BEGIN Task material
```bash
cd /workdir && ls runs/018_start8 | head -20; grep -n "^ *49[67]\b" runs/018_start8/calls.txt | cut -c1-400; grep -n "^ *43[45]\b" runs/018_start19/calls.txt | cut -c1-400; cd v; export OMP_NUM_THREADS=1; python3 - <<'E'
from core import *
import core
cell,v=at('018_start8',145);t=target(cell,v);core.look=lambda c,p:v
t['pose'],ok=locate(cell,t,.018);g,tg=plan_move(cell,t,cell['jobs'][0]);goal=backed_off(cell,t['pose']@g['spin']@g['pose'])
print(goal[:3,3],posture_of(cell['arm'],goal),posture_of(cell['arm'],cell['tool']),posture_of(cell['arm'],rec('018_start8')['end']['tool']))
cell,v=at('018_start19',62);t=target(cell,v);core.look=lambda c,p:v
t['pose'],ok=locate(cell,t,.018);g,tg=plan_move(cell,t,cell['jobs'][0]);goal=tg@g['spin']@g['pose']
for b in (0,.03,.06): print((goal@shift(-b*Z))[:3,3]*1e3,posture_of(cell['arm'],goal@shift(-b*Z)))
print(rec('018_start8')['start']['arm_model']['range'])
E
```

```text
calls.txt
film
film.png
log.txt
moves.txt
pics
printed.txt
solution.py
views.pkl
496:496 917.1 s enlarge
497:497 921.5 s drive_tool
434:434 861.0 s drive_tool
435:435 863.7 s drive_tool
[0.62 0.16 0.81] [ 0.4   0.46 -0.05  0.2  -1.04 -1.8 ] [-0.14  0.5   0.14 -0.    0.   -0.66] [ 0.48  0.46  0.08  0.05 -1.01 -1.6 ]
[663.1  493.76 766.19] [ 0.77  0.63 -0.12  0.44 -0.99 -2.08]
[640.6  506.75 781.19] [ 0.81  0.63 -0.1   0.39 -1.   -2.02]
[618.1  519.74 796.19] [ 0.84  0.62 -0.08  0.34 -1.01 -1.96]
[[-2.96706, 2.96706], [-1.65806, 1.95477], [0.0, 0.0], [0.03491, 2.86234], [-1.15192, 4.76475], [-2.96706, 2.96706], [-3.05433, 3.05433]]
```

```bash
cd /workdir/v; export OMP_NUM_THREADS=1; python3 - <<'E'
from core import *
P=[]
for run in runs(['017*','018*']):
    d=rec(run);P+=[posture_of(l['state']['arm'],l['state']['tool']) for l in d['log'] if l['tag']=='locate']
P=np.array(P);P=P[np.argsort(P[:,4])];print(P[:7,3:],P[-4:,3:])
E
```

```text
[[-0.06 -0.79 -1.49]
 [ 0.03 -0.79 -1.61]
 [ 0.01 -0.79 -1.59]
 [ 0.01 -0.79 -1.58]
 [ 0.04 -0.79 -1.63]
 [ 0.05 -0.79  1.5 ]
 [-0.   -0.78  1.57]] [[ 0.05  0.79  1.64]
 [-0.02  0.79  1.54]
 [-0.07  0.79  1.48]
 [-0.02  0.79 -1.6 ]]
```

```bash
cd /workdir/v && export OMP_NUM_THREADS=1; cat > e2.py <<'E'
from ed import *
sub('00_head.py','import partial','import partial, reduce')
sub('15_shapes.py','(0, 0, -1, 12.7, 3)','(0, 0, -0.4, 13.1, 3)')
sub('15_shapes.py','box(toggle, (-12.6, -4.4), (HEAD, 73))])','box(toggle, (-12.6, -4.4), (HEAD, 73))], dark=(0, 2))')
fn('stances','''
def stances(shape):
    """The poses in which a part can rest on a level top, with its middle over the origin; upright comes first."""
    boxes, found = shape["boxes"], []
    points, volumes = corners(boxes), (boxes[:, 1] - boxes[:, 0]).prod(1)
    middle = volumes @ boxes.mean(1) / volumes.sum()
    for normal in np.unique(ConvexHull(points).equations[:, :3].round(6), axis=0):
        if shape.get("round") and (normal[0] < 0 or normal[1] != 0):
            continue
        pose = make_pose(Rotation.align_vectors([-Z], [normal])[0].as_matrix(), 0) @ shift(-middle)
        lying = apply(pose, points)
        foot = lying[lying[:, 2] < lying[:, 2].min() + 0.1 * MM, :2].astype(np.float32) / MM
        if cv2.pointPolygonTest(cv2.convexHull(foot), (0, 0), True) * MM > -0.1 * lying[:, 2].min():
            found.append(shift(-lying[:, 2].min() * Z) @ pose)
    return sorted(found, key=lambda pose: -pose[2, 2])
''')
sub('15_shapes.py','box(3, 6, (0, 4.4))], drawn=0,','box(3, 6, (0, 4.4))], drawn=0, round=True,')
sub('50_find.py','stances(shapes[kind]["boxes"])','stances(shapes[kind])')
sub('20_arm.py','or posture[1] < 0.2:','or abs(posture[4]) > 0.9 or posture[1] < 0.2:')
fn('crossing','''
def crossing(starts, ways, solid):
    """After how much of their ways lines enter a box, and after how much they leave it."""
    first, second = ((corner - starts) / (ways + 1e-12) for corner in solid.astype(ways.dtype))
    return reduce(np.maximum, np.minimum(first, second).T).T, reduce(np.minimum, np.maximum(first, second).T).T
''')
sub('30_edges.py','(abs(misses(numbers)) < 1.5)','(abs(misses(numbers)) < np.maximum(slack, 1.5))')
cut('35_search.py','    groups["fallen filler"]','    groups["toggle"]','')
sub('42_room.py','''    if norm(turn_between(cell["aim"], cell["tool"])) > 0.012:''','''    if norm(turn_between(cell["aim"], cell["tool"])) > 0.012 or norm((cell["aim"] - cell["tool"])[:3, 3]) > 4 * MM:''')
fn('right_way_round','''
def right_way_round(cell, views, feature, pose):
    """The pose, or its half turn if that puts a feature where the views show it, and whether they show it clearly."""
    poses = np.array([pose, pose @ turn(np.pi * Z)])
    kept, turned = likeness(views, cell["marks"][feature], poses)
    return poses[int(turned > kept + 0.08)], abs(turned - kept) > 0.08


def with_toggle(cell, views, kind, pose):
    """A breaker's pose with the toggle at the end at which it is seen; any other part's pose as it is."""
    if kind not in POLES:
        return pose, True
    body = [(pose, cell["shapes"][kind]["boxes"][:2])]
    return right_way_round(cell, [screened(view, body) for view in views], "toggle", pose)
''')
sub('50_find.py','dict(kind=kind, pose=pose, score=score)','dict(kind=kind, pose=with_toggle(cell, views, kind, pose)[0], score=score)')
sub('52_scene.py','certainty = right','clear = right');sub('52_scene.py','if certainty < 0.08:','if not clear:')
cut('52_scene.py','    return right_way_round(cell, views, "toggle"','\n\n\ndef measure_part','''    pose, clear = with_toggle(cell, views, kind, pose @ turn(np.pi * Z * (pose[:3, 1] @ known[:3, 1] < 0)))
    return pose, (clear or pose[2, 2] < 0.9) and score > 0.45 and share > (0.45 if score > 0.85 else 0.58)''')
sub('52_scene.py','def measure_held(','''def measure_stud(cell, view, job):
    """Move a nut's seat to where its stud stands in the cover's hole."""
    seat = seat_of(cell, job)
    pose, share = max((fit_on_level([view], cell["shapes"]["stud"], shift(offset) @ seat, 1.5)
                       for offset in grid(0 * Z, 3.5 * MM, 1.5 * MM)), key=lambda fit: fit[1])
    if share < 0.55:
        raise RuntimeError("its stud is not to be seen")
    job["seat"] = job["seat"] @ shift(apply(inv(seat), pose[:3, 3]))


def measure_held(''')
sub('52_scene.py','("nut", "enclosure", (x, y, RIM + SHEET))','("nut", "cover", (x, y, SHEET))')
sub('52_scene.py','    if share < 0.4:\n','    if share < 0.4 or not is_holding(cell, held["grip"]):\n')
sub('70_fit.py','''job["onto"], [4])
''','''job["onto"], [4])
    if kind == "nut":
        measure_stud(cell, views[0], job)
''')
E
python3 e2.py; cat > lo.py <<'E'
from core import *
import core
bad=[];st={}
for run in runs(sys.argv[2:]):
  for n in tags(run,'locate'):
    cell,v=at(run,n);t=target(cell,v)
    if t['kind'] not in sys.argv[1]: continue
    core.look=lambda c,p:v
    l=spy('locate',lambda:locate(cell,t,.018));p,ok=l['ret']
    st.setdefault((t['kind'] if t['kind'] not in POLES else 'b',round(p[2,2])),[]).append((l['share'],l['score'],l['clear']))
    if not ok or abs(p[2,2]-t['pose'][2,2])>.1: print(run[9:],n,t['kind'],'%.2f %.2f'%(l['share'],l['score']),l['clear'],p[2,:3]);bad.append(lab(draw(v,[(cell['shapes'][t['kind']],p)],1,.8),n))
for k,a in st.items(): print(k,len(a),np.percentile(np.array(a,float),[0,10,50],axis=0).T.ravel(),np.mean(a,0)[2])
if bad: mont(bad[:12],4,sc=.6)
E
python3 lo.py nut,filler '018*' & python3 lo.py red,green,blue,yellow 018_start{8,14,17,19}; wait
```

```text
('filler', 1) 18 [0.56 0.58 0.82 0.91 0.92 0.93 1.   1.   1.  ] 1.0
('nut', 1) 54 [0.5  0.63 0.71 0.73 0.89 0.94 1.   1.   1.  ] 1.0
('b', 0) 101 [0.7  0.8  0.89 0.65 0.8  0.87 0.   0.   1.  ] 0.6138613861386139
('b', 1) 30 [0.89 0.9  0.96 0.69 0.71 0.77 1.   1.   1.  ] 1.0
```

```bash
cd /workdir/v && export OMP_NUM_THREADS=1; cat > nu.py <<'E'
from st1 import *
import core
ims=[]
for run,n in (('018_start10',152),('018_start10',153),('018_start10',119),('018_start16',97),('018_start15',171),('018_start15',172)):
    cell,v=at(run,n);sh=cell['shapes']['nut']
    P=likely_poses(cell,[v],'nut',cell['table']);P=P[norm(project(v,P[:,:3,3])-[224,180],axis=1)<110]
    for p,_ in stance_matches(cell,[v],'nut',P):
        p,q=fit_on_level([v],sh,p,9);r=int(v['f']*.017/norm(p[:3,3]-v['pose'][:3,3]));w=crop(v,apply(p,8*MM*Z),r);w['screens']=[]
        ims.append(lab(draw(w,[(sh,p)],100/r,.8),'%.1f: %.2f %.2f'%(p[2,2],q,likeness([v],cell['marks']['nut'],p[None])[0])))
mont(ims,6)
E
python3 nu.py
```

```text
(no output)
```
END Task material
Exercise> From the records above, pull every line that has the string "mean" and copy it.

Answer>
    middle = volumes @ boxes.mean(1) / volumes.sum()
for k,a in st.items(): print(k,len(a),np.percentile(np.array(a,float),[0,10,50],axis=0).T.ravel(),np.mean(a,0)[2])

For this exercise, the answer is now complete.